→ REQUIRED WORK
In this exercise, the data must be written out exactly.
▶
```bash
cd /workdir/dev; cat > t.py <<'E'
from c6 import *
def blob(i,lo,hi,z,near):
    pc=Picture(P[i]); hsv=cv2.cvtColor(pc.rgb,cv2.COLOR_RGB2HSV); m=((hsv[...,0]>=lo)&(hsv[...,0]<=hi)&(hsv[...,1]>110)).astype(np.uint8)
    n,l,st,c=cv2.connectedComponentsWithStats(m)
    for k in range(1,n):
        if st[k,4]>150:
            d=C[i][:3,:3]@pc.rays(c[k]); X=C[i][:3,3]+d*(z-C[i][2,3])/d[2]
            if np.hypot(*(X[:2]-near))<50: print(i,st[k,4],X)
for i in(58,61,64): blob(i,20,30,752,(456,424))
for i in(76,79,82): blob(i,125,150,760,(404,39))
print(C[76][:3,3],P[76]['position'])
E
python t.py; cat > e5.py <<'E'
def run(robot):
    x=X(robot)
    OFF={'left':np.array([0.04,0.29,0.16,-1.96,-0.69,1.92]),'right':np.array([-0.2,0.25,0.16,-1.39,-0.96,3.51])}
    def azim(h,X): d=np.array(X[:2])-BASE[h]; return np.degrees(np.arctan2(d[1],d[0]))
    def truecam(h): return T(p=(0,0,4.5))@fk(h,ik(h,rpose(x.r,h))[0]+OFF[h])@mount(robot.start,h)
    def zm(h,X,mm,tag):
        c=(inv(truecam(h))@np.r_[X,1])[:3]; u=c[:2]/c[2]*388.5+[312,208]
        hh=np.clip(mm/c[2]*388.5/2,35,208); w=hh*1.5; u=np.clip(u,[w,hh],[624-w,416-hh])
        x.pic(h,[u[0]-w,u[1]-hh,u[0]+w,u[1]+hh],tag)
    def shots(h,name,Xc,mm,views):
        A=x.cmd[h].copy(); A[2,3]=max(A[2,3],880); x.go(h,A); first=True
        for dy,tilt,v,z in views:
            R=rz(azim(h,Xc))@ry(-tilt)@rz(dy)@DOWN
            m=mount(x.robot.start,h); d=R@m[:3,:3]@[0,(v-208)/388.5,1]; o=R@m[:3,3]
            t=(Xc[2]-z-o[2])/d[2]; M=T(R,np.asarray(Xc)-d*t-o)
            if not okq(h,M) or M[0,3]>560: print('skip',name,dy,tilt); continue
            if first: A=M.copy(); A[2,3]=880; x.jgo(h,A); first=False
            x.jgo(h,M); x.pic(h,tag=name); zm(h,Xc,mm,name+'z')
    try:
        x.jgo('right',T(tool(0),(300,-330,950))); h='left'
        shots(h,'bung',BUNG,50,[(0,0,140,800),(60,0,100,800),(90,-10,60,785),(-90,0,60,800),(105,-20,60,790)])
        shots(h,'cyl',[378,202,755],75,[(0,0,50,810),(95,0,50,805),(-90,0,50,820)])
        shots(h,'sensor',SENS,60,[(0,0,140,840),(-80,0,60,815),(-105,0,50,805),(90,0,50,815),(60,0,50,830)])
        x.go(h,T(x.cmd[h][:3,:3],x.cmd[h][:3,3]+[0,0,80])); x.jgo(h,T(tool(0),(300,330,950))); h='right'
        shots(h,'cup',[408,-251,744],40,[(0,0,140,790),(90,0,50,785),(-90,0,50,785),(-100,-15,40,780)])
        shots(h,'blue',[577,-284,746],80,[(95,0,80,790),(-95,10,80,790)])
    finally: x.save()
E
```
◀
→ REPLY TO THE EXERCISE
```bash
cd /workdir/dev; cat > t.py <<'E'
from c6 import *
def blob(i,lo,hi,z,near):
    pc=Picture(P[i]); hsv=cv2.cvtColor(pc.rgb,cv2.COLOR_RGB2HSV); m=((hsv[...,0]>=lo)&(hsv[...,0]<=hi)&(hsv[...,1]>110)).astype(np.uint8)
    n,l,st,c=cv2.connectedComponentsWithStats(m)
    for k in range(1,n):
        if st[k,4]>150:
            d=C[i][:3,:3]@pc.rays(c[k]); X=C[i][:3,3]+d*(z-C[i][2,3])/d[2]
            if np.hypot(*(X[:2]-near))<50: print(i,st[k,4],X)
for i in(58,61,64): blob(i,20,30,752,(456,424))
for i in(76,79,82): blob(i,125,150,760,(404,39))
print(C[76][:3,3],P[76]['position'])
E
python t.py; cat > e5.py <<'E'
def run(robot):
    x=X(robot)
    OFF={'left':np.array([0.04,0.29,0.16,-1.96,-0.69,1.92]),'right':np.array([-0.2,0.25,0.16,-1.39,-0.96,3.51])}
    def azim(h,X): d=np.array(X[:2])-BASE[h]; return np.degrees(np.arctan2(d[1],d[0]))
    def truecam(h): return T(p=(0,0,4.5))@fk(h,ik(h,rpose(x.r,h))[0]+OFF[h])@mount(robot.start,h)
    def zm(h,X,mm,tag):
        c=(inv(truecam(h))@np.r_[X,1])[:3]; u=c[:2]/c[2]*388.5+[312,208]
        hh=np.clip(mm/c[2]*388.5/2,35,208); w=hh*1.5; u=np.clip(u,[w,hh],[624-w,416-hh])
        x.pic(h,[u[0]-w,u[1]-hh,u[0]+w,u[1]+hh],tag)
    def shots(h,name,Xc,mm,views):
        A=x.cmd[h].copy(); A[2,3]=max(A[2,3],880); x.go(h,A); first=True
        for dy,tilt,v,z in views:
            R=rz(azim(h,Xc))@ry(-tilt)@rz(dy)@DOWN
            m=mount(x.robot.start,h); d=R@m[:3,:3]@[0,(v-208)/388.5,1]; o=R@m[:3,3]
            t=(Xc[2]-z-o[2])/d[2]; M=T(R,np.asarray(Xc)-d*t-o)
            if not okq(h,M) or M[0,3]>560: print('skip',name,dy,tilt); continue
            if first: A=M.copy(); A[2,3]=880; x.jgo(h,A); first=False
            x.jgo(h,M); x.pic(h,tag=name); zm(h,Xc,mm,name+'z')
    try:
        x.jgo('right',T(tool(0),(300,-330,950))); h='left'
        shots(h,'bung',BUNG,50,[(0,0,140,800),(60,0,100,800),(90,-10,60,785),(-90,0,60,800),(105,-20,60,790)])
        shots(h,'cyl',[378,202,755],75,[(0,0,50,810),(95,0,50,805),(-90,0,50,820)])
        shots(h,'sensor',SENS,60,[(0,0,140,840),(-80,0,60,815),(-105,0,50,805),(90,0,50,815),(60,0,50,830)])
        x.go(h,T(x.cmd[h][:3,:3],x.cmd[h][:3,3]+[0,0,80])); x.jgo(h,T(tool(0),(300,330,950))); h='right'
        shots(h,'cup',[408,-251,744],40,[(0,0,140,790),(90,0,50,785),(-90,0,50,785),(-100,-15,40,780)])
        shots(h,'blue',[577,-284,746],80,[(95,0,80,790),(-95,10,80,790)])
    finally: x.save()
E
```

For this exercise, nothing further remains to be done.